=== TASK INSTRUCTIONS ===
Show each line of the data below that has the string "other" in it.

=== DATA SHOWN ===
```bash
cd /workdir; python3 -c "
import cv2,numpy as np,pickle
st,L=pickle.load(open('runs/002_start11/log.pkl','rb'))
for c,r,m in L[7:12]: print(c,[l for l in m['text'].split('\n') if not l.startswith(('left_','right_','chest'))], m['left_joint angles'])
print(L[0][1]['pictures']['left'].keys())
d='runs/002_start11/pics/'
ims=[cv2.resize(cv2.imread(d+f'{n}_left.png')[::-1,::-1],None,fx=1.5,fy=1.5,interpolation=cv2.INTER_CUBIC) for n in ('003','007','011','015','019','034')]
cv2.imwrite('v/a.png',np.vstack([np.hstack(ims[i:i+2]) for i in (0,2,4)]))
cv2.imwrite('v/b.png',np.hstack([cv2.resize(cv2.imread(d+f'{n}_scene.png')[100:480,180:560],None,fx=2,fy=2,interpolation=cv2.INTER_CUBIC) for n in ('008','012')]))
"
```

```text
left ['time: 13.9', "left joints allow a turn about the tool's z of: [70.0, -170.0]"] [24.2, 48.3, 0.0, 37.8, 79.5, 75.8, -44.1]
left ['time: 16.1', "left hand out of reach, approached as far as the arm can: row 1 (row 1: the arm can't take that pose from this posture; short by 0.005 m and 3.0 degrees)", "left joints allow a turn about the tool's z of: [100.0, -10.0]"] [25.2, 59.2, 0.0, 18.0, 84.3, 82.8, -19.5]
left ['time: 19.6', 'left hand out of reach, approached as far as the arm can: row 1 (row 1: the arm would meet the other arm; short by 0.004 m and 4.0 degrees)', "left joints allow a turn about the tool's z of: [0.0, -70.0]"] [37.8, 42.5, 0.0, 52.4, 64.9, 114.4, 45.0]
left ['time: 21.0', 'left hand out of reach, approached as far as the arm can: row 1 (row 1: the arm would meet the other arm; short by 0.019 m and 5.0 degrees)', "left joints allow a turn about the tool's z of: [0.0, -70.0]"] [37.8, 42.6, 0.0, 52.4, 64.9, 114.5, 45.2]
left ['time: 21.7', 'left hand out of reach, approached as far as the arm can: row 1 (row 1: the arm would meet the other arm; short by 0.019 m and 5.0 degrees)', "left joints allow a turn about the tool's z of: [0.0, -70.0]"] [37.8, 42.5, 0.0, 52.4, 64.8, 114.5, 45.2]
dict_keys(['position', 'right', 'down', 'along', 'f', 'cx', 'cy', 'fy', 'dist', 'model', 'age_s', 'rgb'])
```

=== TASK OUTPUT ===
left ['time: 19.6', 'left hand out of reach, approached as far as the arm can: row 1 (row 1: the arm would meet the other arm; short by 0.004 m and 4.0 degrees)', "left joints allow a turn about the tool's z of: [0.0, -70.0]"] [37.8, 42.5, 0.0, 52.4, 64.9, 114.4, 45.0]
left ['time: 21.0', 'left hand out of reach, approached as far as the arm can: row 1 (row 1: the arm would meet the other arm; short by 0.019 m and 5.0 degrees)', "left joints allow a turn about the tool's z of: [0.0, -70.0]"] [37.8, 42.6, 0.0, 52.4, 64.9, 114.5, 45.2]
left ['time: 21.7', 'left hand out of reach, approached as far as the arm can: row 1 (row 1: the arm would meet the other arm; short by 0.019 m and 5.0 degrees)', "left joints allow a turn about the tool's z of: [0.0, -70.0]"] [37.8, 42.5, 0.0, 52.4, 64.8, 114.5, 45.2]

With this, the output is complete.